Calloused, scarred, and bruised.
Her hands.
Bearing silent witness to her love.
Her hands.
They spoke of hardship and sacrifice.
Her hands.
I held them, tried to soften them.
Her hands.

She smiled, knowing all the while,
any change would be small;
hardly noticeable at all.
Her tasks would not diminish,
her chores would never finish;
my efforts could not replenish
the velvet -like touch,
the youthful beauty of…
her hands.

Yet, none were ever more beautiful.
Her hands.
They fed me, they nurtured me.
Her hands.
They were gentle, and reassuring.
Her hands.
She clasped them to pray for me.
Her hands.

And all the while, she just… smiled,
never once cursed the rain,
nor despaired of her pain.
She would often comfort me;
she used humor to make me see
how difficult things would be,
were she a lady of leisure,
determined to preserve…
her hands

Now, daily, when I recall
her seasons of life, and all
that she was and might have been
I know the God shown in her life,
the joy that leaped from her face,
the love in her eyes that flowed from
her heart were made real by the touch of…
her hands—My Mother’s loving hands.

My Mother’s Voice

She spoke to me in a calming, melodic voice,
though I yet longed for first breath.
Even then, my heart beat to the rhythm of her soul.
It marched to the cadence of her pure spirit.
It flourished in the still comfort of her being.
And I heard my mother’s voice.

She spoke to me in a quiet and sure voice,
though I had yet to touch her sweet face.
Even then, my heart beat to the rhythm of her soul.
Her blood flowed to the reaches of my own eternity.
Her breath filled me with life, everlasting.
And I heard my mother’s voice.

She spoke to me with an endless, eternal truth,
though I had scarcely seen first light.
Even then, my heart beat to the rhythm of her pulse.
It soared with the lift of her tireless wings.
It rejoiced in the glow of her guiding light.
And I heard my mother’s voice.

Know this.
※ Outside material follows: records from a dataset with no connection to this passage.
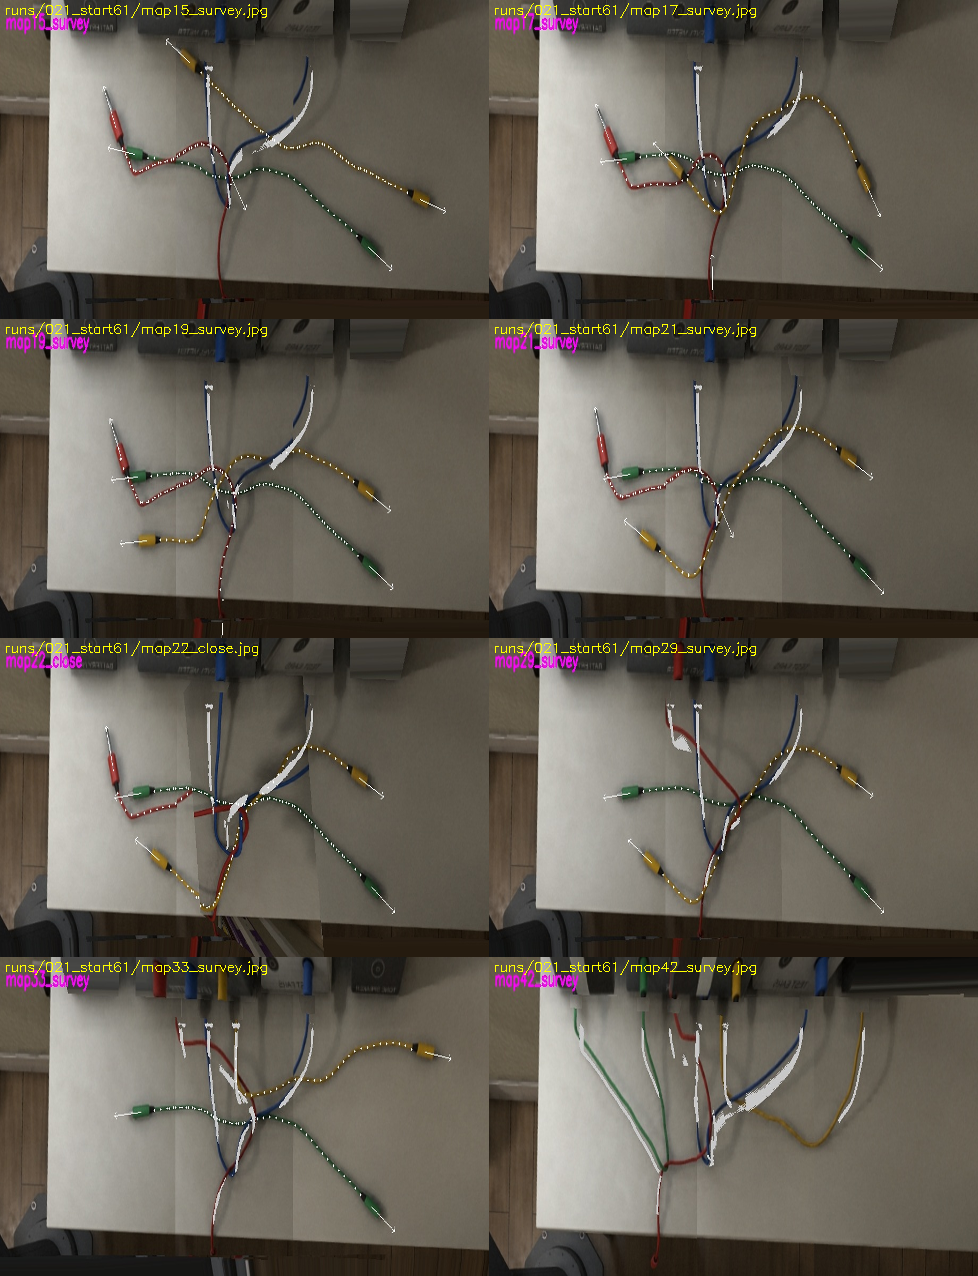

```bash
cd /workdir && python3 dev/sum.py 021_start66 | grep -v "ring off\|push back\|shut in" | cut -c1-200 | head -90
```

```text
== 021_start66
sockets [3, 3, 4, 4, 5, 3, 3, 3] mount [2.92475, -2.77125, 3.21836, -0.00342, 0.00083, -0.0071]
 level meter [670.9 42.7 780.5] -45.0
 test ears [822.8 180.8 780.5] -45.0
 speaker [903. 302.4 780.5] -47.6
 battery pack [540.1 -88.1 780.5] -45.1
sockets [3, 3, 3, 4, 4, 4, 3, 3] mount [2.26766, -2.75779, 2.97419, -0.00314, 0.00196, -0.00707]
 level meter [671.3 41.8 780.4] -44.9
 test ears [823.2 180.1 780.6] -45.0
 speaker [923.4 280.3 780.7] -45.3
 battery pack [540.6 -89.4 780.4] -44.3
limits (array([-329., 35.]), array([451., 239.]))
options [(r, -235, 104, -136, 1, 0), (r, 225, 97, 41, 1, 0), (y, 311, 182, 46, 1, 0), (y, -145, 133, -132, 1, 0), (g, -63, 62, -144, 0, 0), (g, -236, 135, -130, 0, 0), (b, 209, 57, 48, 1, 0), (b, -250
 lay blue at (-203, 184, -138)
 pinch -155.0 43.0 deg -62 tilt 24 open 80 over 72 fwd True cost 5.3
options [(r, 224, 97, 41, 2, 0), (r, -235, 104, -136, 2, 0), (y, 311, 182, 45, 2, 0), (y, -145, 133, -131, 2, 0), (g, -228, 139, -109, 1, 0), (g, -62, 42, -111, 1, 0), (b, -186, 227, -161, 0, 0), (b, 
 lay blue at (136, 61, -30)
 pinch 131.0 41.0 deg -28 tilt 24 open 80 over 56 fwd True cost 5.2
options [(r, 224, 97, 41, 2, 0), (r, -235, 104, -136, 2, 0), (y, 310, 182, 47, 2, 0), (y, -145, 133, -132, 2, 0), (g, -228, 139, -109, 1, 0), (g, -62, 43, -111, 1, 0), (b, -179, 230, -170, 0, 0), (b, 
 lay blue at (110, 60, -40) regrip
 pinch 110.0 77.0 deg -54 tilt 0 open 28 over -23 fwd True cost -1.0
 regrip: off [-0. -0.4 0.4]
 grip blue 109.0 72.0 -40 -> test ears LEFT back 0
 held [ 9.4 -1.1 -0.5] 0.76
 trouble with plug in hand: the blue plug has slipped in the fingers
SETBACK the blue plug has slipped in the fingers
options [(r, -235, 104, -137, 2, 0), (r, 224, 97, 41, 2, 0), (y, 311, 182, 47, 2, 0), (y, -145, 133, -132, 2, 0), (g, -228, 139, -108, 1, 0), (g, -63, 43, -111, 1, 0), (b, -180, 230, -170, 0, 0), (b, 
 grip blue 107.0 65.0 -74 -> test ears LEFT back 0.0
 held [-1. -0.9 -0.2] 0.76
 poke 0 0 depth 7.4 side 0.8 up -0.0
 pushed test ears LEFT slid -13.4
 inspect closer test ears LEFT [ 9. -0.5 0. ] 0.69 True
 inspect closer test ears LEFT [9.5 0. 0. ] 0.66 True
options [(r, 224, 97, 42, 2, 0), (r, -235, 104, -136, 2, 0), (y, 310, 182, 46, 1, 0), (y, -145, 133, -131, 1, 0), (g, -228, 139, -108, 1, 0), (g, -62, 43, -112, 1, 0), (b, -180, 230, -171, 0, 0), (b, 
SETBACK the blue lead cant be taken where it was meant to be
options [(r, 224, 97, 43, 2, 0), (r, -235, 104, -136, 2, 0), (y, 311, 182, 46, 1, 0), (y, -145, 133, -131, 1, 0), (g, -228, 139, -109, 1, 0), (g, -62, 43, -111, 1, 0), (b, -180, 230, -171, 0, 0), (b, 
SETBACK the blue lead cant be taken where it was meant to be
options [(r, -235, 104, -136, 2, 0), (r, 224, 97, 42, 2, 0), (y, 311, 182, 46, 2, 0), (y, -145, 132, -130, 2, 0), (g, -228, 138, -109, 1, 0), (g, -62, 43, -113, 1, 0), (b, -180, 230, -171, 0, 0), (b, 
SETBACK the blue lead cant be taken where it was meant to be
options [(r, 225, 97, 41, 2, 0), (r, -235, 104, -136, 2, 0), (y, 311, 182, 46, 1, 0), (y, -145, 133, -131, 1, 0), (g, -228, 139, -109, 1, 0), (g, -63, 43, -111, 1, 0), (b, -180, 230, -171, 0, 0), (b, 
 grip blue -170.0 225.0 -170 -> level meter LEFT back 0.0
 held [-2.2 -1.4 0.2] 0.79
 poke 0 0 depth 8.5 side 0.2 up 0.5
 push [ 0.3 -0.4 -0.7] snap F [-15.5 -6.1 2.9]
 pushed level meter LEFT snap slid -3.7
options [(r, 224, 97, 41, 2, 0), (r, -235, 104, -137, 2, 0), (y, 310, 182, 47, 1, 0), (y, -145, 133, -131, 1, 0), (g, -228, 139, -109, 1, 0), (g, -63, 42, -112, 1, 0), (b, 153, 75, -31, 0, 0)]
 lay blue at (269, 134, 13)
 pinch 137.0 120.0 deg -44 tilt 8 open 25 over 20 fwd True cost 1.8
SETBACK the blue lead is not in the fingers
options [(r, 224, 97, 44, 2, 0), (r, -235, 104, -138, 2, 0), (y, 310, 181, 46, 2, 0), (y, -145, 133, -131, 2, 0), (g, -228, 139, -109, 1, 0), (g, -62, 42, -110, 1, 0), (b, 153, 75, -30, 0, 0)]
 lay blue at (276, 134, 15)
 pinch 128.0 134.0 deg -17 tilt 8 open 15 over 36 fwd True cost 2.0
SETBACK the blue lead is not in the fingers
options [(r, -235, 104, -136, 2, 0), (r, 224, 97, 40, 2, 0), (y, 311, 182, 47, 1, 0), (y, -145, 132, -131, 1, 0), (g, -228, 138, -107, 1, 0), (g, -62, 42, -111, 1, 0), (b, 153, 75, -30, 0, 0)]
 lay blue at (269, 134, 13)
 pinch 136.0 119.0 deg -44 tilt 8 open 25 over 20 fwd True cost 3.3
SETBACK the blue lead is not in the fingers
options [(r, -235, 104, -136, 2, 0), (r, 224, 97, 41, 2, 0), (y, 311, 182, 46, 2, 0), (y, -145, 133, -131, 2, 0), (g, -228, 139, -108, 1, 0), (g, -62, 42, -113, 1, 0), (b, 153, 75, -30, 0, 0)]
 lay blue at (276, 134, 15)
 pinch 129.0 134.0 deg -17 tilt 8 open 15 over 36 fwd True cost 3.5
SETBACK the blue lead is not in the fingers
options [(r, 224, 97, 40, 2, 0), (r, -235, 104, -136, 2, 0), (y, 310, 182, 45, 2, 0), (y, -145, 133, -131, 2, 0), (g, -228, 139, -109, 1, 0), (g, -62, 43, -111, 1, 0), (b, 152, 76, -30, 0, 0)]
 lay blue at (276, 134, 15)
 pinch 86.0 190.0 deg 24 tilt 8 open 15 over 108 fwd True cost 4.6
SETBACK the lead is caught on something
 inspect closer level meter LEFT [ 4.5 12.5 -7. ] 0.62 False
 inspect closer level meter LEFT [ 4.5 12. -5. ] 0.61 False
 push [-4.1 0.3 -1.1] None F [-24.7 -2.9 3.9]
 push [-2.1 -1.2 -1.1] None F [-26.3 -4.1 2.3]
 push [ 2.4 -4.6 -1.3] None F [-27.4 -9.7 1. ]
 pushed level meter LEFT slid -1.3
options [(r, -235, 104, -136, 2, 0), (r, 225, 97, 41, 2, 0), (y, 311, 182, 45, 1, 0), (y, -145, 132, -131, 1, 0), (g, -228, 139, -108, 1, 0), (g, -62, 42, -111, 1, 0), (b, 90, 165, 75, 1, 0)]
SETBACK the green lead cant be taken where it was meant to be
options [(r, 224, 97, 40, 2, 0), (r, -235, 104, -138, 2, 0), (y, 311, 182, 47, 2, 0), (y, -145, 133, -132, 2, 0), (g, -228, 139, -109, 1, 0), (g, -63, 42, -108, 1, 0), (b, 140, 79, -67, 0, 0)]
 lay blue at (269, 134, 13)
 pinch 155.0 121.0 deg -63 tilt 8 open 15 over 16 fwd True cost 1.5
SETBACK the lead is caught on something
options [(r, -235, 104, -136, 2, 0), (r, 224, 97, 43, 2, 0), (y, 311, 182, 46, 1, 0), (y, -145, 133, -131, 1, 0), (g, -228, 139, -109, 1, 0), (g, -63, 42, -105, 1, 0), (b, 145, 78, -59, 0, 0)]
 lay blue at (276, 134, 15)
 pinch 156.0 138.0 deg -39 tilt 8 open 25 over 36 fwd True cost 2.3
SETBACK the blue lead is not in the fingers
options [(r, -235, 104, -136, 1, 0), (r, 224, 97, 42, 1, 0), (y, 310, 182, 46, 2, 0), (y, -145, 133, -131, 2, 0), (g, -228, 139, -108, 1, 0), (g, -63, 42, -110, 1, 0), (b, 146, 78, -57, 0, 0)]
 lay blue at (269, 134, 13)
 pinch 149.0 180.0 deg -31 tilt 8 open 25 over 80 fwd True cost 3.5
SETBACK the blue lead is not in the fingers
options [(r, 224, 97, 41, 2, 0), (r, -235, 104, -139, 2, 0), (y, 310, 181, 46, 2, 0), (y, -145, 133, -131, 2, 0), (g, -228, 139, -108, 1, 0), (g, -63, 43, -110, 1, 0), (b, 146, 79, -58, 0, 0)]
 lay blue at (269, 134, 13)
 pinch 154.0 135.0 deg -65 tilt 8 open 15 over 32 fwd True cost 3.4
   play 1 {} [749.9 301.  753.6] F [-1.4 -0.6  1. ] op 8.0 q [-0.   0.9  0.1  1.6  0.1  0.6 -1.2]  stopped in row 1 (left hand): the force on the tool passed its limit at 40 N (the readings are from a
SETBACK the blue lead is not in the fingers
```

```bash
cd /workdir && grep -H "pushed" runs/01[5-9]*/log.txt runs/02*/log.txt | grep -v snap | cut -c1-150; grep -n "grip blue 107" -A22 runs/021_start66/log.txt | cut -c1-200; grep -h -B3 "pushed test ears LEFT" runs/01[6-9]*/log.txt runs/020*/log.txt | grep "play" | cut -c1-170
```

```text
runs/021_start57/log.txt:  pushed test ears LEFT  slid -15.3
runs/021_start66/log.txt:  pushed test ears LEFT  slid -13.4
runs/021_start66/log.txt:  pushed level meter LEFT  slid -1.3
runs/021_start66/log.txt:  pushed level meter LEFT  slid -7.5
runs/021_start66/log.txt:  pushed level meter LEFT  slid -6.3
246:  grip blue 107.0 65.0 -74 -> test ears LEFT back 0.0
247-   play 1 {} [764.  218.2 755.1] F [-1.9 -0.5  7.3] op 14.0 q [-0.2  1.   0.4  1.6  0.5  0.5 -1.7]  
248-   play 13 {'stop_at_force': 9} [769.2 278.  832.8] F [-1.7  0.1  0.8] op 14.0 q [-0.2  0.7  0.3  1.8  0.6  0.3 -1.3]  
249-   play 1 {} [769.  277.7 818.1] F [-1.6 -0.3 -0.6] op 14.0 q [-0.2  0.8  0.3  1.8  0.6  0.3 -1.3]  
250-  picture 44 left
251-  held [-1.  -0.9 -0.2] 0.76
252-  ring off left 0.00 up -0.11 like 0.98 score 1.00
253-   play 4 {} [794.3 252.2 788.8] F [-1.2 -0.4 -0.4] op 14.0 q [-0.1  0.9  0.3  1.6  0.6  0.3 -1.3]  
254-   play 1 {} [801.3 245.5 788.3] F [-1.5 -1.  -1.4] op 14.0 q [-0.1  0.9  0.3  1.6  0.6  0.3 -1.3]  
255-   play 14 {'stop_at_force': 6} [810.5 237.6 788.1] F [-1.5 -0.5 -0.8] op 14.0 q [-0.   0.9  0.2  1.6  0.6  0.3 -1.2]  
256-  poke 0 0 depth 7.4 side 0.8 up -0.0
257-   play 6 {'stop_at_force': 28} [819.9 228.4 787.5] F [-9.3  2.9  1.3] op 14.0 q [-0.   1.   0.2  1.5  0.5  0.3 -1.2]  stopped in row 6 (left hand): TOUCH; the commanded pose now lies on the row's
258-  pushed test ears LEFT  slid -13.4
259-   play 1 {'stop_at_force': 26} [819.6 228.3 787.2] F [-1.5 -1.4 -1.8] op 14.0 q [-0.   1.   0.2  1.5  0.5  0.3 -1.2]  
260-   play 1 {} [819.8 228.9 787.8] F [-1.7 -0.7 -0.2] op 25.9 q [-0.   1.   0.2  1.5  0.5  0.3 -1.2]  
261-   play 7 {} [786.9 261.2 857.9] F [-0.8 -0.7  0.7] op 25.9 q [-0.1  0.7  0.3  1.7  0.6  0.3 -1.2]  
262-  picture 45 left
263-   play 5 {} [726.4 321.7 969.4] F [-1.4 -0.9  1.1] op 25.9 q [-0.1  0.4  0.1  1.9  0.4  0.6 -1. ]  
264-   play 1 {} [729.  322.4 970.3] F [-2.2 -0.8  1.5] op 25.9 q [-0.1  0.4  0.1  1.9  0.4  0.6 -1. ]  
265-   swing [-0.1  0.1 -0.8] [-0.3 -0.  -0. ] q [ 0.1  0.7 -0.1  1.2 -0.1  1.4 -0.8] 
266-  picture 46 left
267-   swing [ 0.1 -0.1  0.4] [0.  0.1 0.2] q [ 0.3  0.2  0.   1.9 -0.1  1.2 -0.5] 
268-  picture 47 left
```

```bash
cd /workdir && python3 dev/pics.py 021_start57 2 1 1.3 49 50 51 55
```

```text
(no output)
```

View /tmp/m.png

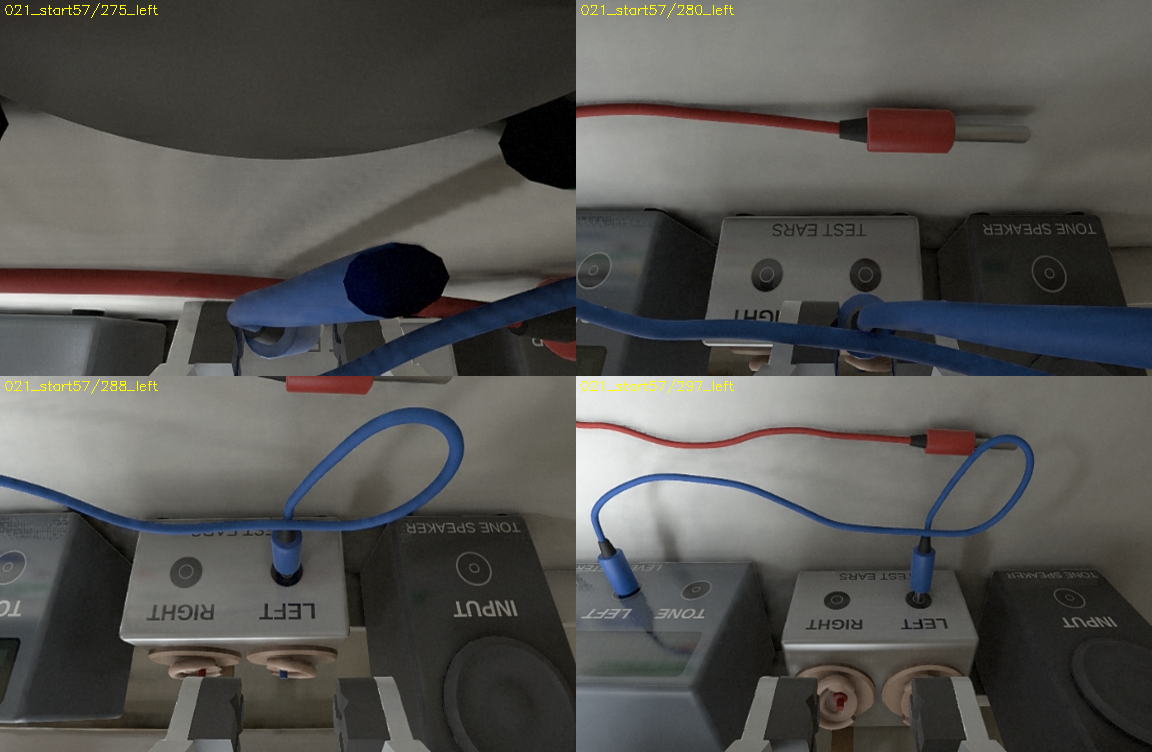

I am the fruit of shared love,
brought forth by unseen, yet unfailing hands
that shaped the universe.
I am a solemn song of ceaseless prayer,
voiced without end; an answer bestowed
long before the Amen,
granting my own Genesis,
and even my Revelation.

She spoke to me in a thousand tender ways,
though I answered with only needs and wants.
Even then, she gave beyond her own possessions,
with the eternal love and vision of an angel,
without a want for merit or mention,
And I heard my mother’s voice.

And still she speaks in a voice that fills my being,
though her face eludes my sight and touch.
Even now, my heart beats to the rhythm of her soul,
It marches to the cadence of her pure spirit,
And I still hear my mother’s voice.
Yes, in deepest dark or brightest light,
I still hear my mother’s voice.

And when I am no more,
and not even my deepest footprints remain
for young eyes to see,
Even then, hearts will beat to a rhythm
they did not compose.
They will march to a cadence,
not their own,
And they will hear their mother’s voice.
Yes, even they will hear their mother’s voice.